NEWS SCAN: Severe-flu gene?, H1N1 deaths in India, flu vaccine patent, foodborne norovirus outbreaks

Mar 26, 2012

Researchers pinpoint gene that may play role in severe flu cases
A genetic finding may help explain why the same influenza strain produces serious, even life-threatening symptoms in some people but only mild manifestations in others, according to a study yesterday in Nature. UK and US researchers found that people who carry a specific variant of a gene called IFITM3 are significantly more likely to be hospitalized when infected with influenza than those who carry other variants. The IFITM3 gene has been shown in genetic-screening studies to block the growth of flu and dengue viruses in cells, according to a Wellcome Trust news release on the study. This finding led the team to test the gene's role in viral protection in mice. They found that removing the gene from mice turned mild flu cases fatal. The researchers then sequenced the IFITM3 genes of 53 patients hospitalized with flu and found that a statistically significant number had an IFITM3 variant (SNP rs12252-C) that is rare in the general population. "Collectively, these data reveal that the action of a single antiviral protein, IFITM3, can profoundly alter the course of the flu and potentially other viruses in both human and mouse," said co–senior author Paul Kellam, PhD, from the Wellcome Trust Sanger Institute, in the release. Abraham Brass,  MD, Phd, of the Massachusetts General Hospital, the other co–senior author, added, "Our efforts suggest that individuals and populations with less IFITM3 activity may be at increased risk during a pandemic."
Mar 25 Nature abstract
Mar 25 Wellcome Trust news release

India reports 12 recent H1N1 deaths
A rise in pandemic 2009 H1N1 (pH1N1) flu infections in India has led to 12 deaths this month, according to BBC News. Half of those deaths were in the western state of Maharashtra, with Rajasthan, Andhra Pradesh, and Karnatak also reporting pH1N1 deaths, according to Health Secretary P. K. Pradhan. Nearly 130 people have become infected in the country, with many of them hospitalized. In Pune, Maharashtra's second-largest city after Mumbai, hospitals are seeing new pH1N1 patients every day, according to a local journalist.
Mar 23 BBC News report

Patent granted for H1N1 component of Inovio's 'universal' flu vaccine
Inovio Pharmaceuticals Inc. announced today that a US patient has been granted for its vaccine designed to target multiple strains of H1N1 influenza.
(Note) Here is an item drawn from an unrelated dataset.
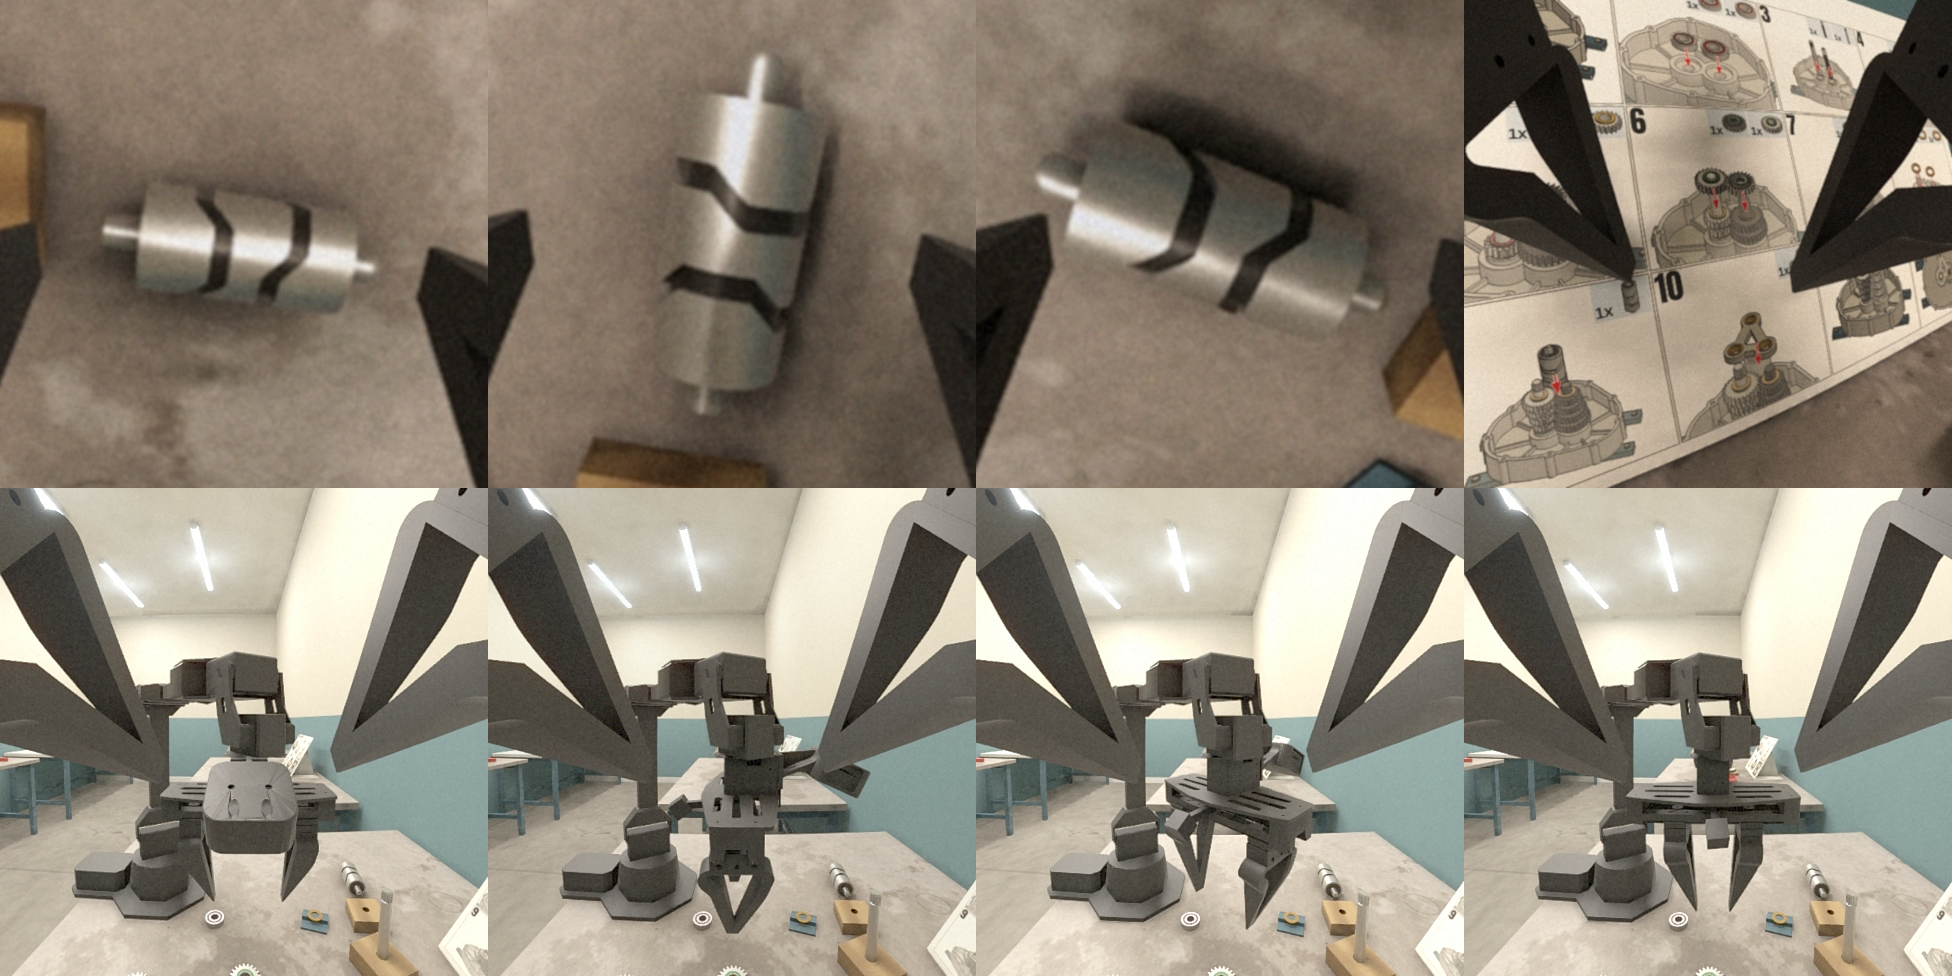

The firm's SynCon H1 antigen is part of its INO-3510 vaccine, which targets the H1N1 and H5N1 subtypes. "The patent includes claims that cover the synthetic consensus H1 antigen and DNA constructs and vaccines that include this antigen, including universal influenza vaccine INO-3510," which is in phase 1 clinical testing, the company said in a press release. It said its H1N1 and H5N1 constructs are based on a genetic consensus of multiple strains in an attempt to confer broad protection. In separate animal studies, the H1N1 vaccine provided 100% protection against pH1N1 and the 1918 pandemic H1N1 virus, and in other animal studies the vaccine generated protective levels of antibodies against other H1N1 strains, the firm said. The statement said the patent was granted to the University of Pennsylvania and has been licensed to Inovio under an existing agreement.
Mar 26 Inovio press release

Study suggests foodborne norovirus outbreaks are worst kind
A systematic review of the literature suggests that norovirus outbreaks spread by food or water and those that occur in winter are linked to higher attack rates than outbreaks that spread by other means and occur in other seasons, according to a report today in Epidemiology and Infection. Researchers from Emory University and the University of Michigan analyzed reports of 902 confirmed norovirus outbreaks that occurred between 1993 and 2011, looking for associations between transmission route, setting, attack rates, and the occurrence of genogroup I or II. Regression analyses showed that attack rates were significantly higher in outbreaks related to food and water, as compared with "person-to-person and environmental outbreaks," the researchers report. They also found that outbreaks in healthcare settings involved "low primary attack rates," probably because of effective infection control practices. "Point-source outbreaks (eg, food) were associated with the highest illness burden, primary attack rates, and proportion of outbreaks and were more likely to be caused by strains from multiple genogroups," the authors state. The latter point, they add, suggests that several primer sets should be used to detect norovirus from point-source outbreak specimens.